Product Management with Offshore Manufacturers, Part Deux

By GSS on June 26, 2007 | Category: Communication | 4 Comments

I’ve been working with Paul Young of the Product Beautiful blog to do a cross-post collaboration on product management with offshore manufacturers.  This is a follow up to my first post, introducing Paul’s blog and containing a video by Berlitz language schools, that I still laugh at when I watch "What Are You Sinking About?"

To create this post, Paul put together his thoughts given his experience managing product development and manufacturing with some of his designers and suppliers overseas.  These are the bullet points.  I thought he did a great job and covered a lot of ground, so I simply added on some of my own insights to his points.  There is a lot of good information, and this is only the second of 3 posts, so without further ado:

  • If you and your manufacturer are not proficient in the same language, investing in translation is an absolute must.  Don’t rely on you understanding "just enough" and they understand "just enough" because your end product will be "just enough" too…

My thoughts:  Translators are a must for several reasons: 

1) Having someone whose core competency is language and translation will greatly speed the process of communication. 

2) A translator can help those in other cultures who are concerned with "saving face", avoid embarrassment when they do not understand.  Often, higher-ups in other cultures do not like to admit that they don’t understand or are wrong.  A translator helps ease the obviousness of this. 

3)  Translators are better trained to ask questions when they don’t understand and answer questions that verify their understanding.  In many cultures, people will tell you they understand when they really don’t. 

4) Language is the tip of the iceberg when it comes to communicating across cultures.  For this reason, I would find a translator native to the country I am working in, who has a proficient command of english (usually, this involves a college major in English), who understands the cultural nuances of the culture you are dealing with.

  • Negotiate EVERY thing up-front.

My thoughts:  In our own country, people often fail to take stock of all that is negotiable in transactions in general.  Clearly define the terms you agree upon with your vendor and get it in writing.  You may even want to take it as far as having the contract translated into their language, to leave no room for excuses of "I didn’t understand".  You want to leave as little room as possible for this, because once you begin work, it is very very difficult to change the terms.  Also, if the relationship is important,
don’t try to squeeze the people you are working with as hard as possible just to save every penny you can.  Often people go to other countries because they hear tales of rock bottom costs and want to take pride in
having procured the lowest costs.  Often, you get what you pay for.  Make sure there is incentive left in the deal for everyone and sow the seeds for a productive long term relationship.  This will save you money in the long run.

  • If you’re using an overseas design house, make sure you’re clear on who owns the rights to the Intellectual Property when they’re done
  • For some reason, even though they make horrible margins on manufacturing vs. design, lots of design houses insist on manufacturing rights to at least the first run of a product that they have designed for you.  Negotiate the right of first refusal so you can either ask them to match costs with a competitor or you can opt to have your product built elsewhere.

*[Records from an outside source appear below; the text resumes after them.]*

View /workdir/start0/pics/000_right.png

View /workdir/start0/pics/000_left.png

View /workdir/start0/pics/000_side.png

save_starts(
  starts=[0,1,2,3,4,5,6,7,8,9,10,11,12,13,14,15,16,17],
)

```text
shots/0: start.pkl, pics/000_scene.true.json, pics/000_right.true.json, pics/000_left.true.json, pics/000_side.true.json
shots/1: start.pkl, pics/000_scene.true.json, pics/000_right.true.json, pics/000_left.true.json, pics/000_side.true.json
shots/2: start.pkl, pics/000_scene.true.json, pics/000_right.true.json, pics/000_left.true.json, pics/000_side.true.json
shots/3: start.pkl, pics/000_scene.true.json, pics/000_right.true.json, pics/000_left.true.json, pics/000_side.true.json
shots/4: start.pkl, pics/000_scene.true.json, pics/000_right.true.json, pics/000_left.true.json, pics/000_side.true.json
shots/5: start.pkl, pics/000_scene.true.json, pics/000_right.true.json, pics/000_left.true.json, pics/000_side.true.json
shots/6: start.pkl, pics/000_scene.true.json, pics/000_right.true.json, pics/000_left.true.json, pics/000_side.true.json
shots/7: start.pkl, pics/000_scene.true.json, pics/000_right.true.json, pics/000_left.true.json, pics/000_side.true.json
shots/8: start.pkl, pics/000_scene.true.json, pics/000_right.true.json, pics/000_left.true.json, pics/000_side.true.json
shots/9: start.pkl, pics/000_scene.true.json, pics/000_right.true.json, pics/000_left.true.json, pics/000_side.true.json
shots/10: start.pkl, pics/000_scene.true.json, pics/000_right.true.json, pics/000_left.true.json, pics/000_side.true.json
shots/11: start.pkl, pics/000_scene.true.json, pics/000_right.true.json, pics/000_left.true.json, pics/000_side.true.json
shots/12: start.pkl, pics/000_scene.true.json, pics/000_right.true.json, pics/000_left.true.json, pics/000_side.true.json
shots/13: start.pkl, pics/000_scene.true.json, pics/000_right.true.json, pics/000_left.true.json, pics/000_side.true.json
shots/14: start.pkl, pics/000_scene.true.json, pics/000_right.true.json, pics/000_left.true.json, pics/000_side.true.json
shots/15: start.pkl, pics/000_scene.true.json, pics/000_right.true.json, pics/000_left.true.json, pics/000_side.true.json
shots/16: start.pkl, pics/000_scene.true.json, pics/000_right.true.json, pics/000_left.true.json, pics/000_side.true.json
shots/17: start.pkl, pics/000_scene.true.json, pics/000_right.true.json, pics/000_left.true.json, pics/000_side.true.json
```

My thoughts:  From a manufacturing and sourcing perspective, flexibility is a strategic must.  Compare costs whenever possible and never rely only upon a single source.  Have alternative options ready if needed.

  • You can’t communicate with an overseas design house or manufacturer like you would with your in-house Engineering or Development team.  Internally, I can give my Development team an MRD, to which they will respond with an Engineering specifications document detailing the "how" they are going to built a product to meet the MRD’s specs, along with proposed schedules, costs, and tradeoffs.
  • I have yet to see any overseas group (in our price points, we’re a startup) that can handle a MRD.  They need to jump directly to the specs document, and they can’t write it.
  • Employ one of your Engineers to write the specifications, work with the overseas engineers, and communicate tradeoff decision points to Product Management.  As a Product Manager, you don’t have the time or skills to chase around your contract manufacturer, when you should be focused on the strategic – what does the market want and how can we best deliver it?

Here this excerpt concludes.